LAUDENBACH. „Ein gemütliches Beisammensein des harten Kerns“ – Jürgen Zang, der nach seinem Rückzug aus dem stressbeladenen Amt des Vorsitzenden vor Jahresfrist auf Vorstandsbeschluss nunmehr als „Geschäftsführer“ firmiert, brachte auf den Punkt, was offensichtlich war

: die wenigen Getreuen fanden in der Jahreshauptversammlung des derzeit 282 Mitglieder zählenden RSC im Nebenzimmer der Bahnhofsgaststätte an einem langen Tisch Platz. Gelinde Enttäuschung deshalb auch bei Ralf Schmitt, der seinen ersten Rechenschaftsbericht als neuer RSC-Chef gerne vor größerer Kulisse abgegeben hätte.
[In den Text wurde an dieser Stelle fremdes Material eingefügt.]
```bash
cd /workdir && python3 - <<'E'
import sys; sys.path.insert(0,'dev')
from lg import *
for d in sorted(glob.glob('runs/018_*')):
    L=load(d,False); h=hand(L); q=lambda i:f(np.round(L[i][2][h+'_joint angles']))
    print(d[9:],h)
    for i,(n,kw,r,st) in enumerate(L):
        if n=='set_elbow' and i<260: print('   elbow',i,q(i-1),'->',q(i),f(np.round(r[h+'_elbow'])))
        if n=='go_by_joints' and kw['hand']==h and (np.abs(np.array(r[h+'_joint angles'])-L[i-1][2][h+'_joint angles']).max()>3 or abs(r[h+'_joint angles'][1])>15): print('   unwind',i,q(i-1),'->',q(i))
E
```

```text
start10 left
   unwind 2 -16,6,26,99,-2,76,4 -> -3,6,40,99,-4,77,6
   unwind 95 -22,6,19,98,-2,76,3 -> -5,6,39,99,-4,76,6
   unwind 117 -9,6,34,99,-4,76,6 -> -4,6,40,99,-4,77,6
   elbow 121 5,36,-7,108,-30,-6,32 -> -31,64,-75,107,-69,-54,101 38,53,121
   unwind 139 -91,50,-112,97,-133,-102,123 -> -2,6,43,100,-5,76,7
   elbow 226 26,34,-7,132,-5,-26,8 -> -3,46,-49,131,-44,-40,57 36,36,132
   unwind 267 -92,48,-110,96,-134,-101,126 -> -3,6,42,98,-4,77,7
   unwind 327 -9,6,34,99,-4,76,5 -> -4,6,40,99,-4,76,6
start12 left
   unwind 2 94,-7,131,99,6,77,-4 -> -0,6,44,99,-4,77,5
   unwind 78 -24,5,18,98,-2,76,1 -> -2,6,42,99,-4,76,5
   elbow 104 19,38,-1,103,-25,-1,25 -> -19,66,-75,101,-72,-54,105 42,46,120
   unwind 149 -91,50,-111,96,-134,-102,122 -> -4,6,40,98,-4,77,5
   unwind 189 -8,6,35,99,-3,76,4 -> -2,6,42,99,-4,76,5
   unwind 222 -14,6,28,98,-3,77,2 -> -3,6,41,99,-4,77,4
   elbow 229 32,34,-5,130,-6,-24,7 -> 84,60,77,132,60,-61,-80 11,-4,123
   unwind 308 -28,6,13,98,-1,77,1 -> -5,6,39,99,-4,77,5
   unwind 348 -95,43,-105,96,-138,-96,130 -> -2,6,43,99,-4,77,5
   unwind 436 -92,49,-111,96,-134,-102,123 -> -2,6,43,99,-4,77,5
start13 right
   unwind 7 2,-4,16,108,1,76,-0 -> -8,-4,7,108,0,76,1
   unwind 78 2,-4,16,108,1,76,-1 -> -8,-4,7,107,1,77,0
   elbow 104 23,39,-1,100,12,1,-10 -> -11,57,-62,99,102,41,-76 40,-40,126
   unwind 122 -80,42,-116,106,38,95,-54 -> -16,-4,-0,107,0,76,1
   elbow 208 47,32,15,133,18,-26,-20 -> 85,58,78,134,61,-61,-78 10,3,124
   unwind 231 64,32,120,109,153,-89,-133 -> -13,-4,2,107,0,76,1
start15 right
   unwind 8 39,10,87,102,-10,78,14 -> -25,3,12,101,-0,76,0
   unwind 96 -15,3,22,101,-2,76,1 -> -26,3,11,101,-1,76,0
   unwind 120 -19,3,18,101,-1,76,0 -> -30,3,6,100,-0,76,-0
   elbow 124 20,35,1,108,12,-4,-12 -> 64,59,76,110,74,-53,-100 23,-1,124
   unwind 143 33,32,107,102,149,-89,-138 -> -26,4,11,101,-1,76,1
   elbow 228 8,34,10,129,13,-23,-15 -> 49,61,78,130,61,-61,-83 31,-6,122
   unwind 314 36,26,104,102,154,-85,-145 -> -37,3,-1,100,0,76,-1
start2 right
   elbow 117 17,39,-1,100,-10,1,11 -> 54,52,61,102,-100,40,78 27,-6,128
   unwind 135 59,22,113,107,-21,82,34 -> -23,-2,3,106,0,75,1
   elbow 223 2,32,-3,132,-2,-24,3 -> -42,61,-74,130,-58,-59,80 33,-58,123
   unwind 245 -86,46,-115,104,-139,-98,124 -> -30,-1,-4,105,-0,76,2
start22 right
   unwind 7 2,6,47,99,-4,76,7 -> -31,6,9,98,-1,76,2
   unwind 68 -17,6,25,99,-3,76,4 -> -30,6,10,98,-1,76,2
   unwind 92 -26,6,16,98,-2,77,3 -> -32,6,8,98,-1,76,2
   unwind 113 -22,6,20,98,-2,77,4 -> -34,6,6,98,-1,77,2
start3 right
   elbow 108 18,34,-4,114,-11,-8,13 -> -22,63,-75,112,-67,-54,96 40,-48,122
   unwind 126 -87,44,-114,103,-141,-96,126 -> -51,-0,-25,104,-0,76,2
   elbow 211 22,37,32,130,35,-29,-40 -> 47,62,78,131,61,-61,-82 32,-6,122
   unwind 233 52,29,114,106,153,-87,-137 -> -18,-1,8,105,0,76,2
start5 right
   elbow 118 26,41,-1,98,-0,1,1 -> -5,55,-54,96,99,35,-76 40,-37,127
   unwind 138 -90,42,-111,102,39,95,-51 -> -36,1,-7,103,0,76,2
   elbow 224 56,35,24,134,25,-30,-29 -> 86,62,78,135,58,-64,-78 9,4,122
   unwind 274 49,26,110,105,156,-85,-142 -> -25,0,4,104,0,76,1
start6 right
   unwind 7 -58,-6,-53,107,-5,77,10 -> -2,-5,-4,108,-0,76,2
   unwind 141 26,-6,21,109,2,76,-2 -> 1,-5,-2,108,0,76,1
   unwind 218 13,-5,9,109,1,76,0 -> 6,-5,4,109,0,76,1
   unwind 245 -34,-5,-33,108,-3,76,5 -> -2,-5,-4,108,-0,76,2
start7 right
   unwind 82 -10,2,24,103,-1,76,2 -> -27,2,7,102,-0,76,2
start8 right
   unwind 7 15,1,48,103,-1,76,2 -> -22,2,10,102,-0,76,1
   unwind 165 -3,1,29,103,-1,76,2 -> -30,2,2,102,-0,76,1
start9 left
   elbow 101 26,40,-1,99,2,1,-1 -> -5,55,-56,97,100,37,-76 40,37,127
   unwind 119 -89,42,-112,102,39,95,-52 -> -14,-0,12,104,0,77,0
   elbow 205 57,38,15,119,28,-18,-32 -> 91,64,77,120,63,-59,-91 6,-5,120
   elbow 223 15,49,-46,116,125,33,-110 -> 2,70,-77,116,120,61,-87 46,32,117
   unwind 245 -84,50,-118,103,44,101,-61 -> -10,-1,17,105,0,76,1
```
Dabei hatte er neben der Beteiligung an öffentlichen Veranstaltungen und einer gelungenen gemeinsamen Weihnachtsfeier mit dem KSV Sulzbach – abgesehen von einem verunglückten Start der Pokalrunde – überwiegend Positives zu berichten. Die Kampfgemeinschaft mit dem KSV Sulzbach habe sich im ersten Jahr nach ihrer Gründung zufriedenstellend formiert und vor allem die Ringer-Nachwuchsteams, längst bekannt als „Bergsträßer Ringerkids – BERIKI“, seien immer mehr als starke Ringkampfgemeinschaft zusammengewachsen. Jedenfalls sei die Fusion zum Wohle beider Vereine die einzig richtige Entscheidung gewesen, die natürlich im Einzelnen noch der einen oder anderen Nachbesserung bedürfe. Ausdrücklich lobte der Vorsitzende die herausragende Jugendarbeit von Jutta und Michael Schmitt und das persönliche Engagement einiger ehemalige und noch aktiver Sportler bei der Gestaltung des Trainings. In Bezug zu den RSC-eigenen Breitensport-Abteilungen Tanz und Martial-Arts regte Schmitt für die Zukunft eine engere Zusammenarbeit. Für den Technischen Leiter des Vereins, Markus Simon, ergänzte der Vorsitzende die Berichterstattung mit einem Rückblick auf die Sportereignisse. Insgesamt habe der Verein sehr schöne Erfolge zu verzeichnen, obwohl eine bessere Platzierung als der 7. Platz in der Oberliga nach anfänglich unerwarteten Siegen möglich gewesen wäre, auch das Abschneiden der 2. Mannschaft mit dem 3. Platz war sehr erfreulich.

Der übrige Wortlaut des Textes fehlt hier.